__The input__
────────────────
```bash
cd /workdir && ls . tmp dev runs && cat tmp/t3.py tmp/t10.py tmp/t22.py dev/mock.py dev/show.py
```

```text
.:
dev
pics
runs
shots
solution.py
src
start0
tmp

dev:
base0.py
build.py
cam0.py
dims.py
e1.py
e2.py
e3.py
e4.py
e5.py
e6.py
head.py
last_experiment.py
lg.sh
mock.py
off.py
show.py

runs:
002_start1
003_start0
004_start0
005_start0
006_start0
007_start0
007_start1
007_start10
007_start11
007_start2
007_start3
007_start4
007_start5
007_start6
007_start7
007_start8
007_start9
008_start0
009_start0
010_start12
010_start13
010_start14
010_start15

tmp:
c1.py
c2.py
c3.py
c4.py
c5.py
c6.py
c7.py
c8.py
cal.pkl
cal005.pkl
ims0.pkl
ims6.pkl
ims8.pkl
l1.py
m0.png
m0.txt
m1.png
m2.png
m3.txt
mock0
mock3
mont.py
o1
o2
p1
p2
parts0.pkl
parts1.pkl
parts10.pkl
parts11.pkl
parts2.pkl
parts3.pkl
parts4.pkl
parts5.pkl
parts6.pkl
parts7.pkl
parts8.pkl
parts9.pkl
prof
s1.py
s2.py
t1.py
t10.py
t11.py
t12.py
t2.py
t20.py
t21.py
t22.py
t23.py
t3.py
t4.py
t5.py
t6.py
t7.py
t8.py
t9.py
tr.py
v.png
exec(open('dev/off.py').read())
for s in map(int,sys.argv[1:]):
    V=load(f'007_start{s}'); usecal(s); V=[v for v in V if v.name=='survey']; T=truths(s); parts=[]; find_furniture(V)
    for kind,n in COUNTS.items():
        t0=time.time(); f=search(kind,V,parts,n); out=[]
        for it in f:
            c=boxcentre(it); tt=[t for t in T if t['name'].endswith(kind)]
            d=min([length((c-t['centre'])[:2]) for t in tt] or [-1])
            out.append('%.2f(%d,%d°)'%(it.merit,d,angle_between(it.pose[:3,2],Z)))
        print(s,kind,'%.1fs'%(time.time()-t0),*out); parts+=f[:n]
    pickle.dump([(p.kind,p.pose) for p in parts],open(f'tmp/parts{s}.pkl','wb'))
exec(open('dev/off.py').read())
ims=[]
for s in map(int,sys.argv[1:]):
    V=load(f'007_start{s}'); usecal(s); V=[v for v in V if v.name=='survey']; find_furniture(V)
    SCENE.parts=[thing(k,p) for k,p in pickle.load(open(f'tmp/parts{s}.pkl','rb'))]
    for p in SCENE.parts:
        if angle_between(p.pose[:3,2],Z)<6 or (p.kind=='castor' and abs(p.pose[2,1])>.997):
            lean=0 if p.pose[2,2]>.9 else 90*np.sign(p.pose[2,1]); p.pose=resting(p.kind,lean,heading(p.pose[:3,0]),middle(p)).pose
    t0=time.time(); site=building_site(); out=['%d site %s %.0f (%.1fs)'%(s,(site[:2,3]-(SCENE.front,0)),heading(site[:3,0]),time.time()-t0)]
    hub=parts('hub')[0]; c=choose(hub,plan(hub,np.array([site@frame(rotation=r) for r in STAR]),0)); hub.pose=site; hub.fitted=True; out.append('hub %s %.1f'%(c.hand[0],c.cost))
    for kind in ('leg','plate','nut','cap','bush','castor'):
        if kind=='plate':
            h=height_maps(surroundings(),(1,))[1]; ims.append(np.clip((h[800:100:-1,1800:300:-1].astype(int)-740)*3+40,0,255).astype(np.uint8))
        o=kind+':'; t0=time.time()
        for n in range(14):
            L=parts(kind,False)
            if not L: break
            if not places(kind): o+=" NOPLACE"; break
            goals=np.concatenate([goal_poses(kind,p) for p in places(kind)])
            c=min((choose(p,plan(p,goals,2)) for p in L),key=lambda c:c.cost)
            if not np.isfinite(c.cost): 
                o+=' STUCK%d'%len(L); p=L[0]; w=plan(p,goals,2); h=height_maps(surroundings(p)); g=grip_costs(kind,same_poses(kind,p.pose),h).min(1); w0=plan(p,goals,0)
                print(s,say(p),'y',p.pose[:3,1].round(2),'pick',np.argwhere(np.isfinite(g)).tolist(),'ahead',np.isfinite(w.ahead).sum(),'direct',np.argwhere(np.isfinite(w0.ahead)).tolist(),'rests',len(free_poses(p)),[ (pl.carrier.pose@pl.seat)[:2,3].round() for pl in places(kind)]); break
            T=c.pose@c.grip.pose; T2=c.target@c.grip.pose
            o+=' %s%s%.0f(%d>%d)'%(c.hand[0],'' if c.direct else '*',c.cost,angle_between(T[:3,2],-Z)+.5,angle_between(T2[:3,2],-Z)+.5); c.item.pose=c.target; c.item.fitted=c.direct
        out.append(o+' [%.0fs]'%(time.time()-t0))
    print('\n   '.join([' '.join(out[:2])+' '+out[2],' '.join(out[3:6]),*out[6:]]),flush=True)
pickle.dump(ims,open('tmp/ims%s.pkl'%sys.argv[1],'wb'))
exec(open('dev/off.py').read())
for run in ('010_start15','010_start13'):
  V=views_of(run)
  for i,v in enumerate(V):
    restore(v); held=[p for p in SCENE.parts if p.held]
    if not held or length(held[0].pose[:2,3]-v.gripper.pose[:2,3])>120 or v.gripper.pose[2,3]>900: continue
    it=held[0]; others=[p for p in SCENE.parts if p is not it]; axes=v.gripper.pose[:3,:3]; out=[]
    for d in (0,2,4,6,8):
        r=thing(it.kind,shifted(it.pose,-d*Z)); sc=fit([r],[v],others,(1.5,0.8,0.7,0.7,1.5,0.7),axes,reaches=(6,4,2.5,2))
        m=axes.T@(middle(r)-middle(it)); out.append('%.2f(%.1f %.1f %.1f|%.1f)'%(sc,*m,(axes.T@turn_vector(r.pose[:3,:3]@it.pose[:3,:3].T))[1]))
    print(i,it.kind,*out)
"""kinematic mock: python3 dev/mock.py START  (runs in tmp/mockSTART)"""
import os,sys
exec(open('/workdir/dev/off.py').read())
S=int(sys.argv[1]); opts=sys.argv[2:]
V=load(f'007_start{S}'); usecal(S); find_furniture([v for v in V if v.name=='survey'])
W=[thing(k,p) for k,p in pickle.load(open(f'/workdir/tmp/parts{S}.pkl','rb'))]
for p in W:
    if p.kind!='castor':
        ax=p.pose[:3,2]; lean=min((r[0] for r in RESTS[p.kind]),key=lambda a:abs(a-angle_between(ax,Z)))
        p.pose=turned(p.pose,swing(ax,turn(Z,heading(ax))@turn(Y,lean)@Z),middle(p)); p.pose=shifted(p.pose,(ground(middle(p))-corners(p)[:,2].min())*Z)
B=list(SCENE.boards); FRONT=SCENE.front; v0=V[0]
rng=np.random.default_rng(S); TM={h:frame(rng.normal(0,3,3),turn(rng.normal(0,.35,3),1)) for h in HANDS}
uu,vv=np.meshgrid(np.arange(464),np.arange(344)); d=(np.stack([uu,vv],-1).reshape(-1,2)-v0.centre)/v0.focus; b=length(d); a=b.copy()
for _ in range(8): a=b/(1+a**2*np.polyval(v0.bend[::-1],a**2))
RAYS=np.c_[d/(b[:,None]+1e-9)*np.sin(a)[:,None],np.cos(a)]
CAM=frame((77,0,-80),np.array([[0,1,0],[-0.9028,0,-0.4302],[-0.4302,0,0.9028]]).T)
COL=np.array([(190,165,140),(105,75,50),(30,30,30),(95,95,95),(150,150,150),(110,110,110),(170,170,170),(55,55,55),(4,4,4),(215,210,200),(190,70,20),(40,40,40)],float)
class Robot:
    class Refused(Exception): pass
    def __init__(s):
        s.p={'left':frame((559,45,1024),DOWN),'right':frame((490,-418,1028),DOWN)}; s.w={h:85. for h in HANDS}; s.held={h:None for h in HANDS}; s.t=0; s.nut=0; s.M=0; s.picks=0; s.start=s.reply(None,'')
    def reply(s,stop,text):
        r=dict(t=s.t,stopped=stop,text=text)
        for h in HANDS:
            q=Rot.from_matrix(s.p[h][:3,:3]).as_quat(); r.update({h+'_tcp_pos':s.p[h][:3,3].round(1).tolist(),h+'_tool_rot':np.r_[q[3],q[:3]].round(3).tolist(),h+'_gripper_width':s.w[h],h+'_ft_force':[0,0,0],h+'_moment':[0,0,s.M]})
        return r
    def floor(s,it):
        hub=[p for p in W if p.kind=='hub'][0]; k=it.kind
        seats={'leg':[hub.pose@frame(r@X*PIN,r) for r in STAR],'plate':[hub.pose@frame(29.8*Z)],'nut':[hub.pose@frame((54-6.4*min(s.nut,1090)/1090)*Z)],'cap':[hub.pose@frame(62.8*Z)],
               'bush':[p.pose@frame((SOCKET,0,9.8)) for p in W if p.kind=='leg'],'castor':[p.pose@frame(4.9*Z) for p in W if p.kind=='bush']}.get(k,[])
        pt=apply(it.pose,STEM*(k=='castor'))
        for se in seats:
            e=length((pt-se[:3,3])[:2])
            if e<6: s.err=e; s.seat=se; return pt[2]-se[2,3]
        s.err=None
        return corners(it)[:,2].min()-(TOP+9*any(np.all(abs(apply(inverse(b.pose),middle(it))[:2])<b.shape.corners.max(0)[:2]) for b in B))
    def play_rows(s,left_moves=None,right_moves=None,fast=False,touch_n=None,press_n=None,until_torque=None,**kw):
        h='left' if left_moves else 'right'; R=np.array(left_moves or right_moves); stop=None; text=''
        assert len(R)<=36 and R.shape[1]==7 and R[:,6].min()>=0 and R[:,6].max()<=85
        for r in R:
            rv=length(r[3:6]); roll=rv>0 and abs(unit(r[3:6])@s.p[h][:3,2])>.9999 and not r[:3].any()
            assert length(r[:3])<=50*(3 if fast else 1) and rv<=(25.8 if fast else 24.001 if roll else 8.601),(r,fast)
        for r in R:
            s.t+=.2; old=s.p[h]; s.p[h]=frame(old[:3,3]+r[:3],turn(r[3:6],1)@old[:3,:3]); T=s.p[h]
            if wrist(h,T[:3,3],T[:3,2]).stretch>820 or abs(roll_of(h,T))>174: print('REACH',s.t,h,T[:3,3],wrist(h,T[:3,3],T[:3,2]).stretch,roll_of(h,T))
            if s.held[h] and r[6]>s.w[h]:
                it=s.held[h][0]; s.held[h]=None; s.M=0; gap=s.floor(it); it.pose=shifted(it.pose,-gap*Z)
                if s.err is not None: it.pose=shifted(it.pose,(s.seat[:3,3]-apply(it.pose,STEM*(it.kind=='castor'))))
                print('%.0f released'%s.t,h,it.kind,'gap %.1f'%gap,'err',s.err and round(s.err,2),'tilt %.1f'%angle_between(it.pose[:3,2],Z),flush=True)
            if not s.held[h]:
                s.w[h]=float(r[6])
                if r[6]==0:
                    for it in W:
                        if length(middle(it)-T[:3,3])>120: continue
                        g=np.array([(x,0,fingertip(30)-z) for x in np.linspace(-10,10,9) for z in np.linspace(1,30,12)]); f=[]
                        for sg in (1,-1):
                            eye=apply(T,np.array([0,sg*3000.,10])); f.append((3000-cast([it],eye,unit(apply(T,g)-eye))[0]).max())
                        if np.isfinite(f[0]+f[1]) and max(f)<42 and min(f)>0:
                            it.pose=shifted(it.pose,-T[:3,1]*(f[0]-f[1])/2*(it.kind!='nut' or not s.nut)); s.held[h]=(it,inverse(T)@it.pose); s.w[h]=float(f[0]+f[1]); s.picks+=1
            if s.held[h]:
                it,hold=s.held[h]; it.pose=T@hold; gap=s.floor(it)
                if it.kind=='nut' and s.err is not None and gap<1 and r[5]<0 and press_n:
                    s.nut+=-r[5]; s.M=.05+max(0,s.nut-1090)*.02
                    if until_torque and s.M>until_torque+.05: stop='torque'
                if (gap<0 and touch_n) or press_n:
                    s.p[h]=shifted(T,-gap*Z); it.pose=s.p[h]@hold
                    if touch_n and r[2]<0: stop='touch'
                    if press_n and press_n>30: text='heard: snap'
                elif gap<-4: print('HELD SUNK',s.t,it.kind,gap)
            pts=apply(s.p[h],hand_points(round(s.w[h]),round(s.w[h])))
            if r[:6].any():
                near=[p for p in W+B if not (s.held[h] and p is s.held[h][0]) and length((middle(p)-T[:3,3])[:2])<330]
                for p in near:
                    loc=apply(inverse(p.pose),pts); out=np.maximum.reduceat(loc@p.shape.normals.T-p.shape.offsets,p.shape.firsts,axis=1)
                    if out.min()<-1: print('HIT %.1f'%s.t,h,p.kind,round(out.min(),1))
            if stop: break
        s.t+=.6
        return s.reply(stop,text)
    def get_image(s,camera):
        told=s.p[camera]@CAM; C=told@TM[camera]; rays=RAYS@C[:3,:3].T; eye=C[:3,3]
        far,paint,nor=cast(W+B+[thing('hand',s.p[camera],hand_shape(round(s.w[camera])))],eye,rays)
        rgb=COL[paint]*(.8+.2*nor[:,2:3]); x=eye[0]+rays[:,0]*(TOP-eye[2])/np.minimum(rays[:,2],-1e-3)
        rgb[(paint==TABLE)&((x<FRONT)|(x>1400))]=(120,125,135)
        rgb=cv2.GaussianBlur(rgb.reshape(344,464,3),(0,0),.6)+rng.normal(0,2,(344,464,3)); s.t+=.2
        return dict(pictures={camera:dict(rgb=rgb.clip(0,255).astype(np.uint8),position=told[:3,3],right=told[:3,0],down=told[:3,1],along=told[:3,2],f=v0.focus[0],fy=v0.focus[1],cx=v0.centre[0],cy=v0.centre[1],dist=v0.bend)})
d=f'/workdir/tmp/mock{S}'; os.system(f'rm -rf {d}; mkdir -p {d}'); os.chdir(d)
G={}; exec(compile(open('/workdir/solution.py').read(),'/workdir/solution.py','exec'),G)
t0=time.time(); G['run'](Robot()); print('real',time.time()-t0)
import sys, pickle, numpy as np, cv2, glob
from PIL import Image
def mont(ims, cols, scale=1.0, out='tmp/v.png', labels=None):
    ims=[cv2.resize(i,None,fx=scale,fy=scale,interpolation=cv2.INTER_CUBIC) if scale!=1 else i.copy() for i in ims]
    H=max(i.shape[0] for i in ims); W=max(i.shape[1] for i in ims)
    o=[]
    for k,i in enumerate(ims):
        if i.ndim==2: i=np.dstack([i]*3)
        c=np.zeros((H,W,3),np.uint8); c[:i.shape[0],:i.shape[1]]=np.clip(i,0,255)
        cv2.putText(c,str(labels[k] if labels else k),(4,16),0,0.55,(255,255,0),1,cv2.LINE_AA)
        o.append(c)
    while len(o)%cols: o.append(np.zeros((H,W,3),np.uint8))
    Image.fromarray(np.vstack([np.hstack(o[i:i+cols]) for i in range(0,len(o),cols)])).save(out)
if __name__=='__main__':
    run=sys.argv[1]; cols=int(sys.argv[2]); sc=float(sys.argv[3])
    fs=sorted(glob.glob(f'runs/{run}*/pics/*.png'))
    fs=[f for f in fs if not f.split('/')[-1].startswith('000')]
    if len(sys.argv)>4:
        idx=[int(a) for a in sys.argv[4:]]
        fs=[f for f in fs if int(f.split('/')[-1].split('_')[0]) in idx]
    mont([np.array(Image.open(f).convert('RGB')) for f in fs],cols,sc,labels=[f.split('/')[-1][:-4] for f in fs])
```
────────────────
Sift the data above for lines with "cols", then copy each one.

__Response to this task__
def mont(ims, cols, scale=1.0, out='tmp/v.png', labels=None):
    while len(o)%cols: o.append(np.zeros((H,W,3),np.uint8))
    Image.fromarray(np.vstack([np.hstack(o[i:i+cols]) for i in range(0,len(o),cols)])).save(out)
    run=sys.argv[1]; cols=int(sys.argv[2]); sc=float(sys.argv[3])
    mont([np.array(Image.open(f).convert('RGB')) for f in fs],cols,sc,labels=[f.split('/')[-1][:-4] for f in fs])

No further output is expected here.